Almost sure stability of discrete-time linear systems subject to nested quantization under erasure channels of limited data rate

This paper investigates almost sure stability of discrete-time linear systems over packet erasure forward channel (the channel from the controller to the actuator) and packet erasure backward channel (the channel from the sensor to the controller) of limited data rate, which involves input quantization (for the controller output) and output quantization (for the plant output) with limited data rate. The interaction of output quantization and input quantization may lead to the nested quantizations, which complicates the system design immensely. Moreover, only by the plant output or the controller output received by their quantizers, the quantizers can not decide the dynamics of quantization region of the plant output and the controller output under packet erasure forward and backward channels, so some dynamical systems are constructed to represent the dynamics of quantization region for quantizing the outputs of the system and the controller.
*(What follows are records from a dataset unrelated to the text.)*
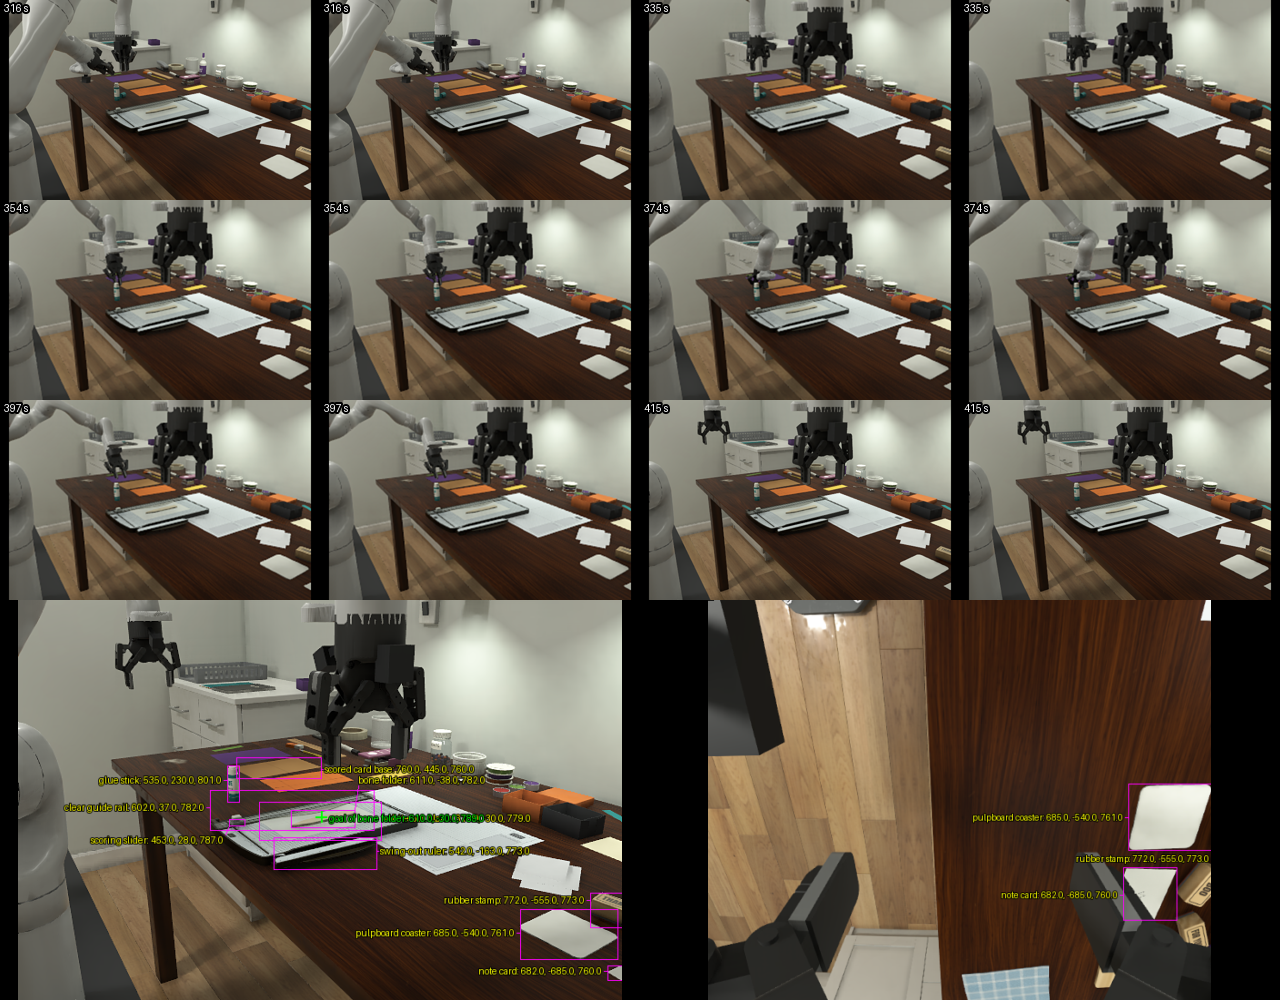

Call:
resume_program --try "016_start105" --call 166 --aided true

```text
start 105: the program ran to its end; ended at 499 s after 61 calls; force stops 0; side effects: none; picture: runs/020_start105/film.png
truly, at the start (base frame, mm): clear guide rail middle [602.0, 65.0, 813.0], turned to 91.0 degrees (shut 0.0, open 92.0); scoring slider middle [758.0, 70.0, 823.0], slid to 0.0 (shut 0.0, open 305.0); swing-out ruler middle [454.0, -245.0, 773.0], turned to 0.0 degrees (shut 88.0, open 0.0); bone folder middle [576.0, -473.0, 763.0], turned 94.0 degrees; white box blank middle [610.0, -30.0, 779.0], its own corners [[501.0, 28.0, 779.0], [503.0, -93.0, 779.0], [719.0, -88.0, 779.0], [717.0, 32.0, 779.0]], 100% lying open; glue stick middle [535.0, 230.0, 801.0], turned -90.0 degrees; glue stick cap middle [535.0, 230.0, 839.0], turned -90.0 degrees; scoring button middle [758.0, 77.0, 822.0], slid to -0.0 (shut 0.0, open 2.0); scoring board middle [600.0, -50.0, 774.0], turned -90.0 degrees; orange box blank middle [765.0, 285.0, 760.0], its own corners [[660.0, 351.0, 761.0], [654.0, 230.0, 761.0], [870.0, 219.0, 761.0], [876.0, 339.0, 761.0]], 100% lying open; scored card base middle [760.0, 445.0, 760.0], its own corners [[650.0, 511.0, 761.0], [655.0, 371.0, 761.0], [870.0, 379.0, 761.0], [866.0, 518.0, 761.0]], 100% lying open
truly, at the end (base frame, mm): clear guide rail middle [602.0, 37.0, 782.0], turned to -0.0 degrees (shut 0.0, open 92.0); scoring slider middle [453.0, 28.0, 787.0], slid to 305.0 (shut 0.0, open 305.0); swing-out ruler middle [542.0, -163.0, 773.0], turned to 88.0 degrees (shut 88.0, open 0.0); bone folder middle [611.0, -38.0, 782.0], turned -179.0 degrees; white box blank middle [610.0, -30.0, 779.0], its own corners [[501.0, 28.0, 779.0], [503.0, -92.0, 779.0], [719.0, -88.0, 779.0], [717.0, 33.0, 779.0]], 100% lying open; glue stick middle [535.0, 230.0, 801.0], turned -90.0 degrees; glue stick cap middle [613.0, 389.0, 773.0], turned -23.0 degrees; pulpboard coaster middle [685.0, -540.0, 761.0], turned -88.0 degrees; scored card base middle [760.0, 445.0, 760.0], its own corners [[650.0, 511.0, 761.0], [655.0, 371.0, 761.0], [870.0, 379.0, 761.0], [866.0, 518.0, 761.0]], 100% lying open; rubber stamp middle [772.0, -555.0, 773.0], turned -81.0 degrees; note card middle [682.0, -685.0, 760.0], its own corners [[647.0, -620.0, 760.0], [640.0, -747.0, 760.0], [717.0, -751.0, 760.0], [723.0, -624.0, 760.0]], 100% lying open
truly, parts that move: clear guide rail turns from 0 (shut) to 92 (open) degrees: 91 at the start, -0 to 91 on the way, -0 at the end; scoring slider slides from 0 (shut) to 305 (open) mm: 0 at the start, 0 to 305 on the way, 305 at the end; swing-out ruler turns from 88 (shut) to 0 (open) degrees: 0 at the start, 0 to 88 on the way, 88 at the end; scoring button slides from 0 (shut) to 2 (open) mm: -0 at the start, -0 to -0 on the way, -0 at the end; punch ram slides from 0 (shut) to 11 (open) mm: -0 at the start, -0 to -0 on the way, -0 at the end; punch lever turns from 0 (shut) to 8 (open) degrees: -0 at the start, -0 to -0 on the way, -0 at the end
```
Specially, the state vector of the dynamical systems composes of not only the real outputs of the system and the controller but also their quantized values at last time. By these dynamical systems the considered system is modeled by a stochastic difference system, and the considered problem is transformed into the almost sure stability problem of the stochastic difference system. With spherical polar coordinate quantizer and the constructed systems, a quantization method is presented for solving nested quantization with limited data rate and achieving almost sure stability of the systems under the packet erasure channels. Numerical examples show the effectiveness of the results.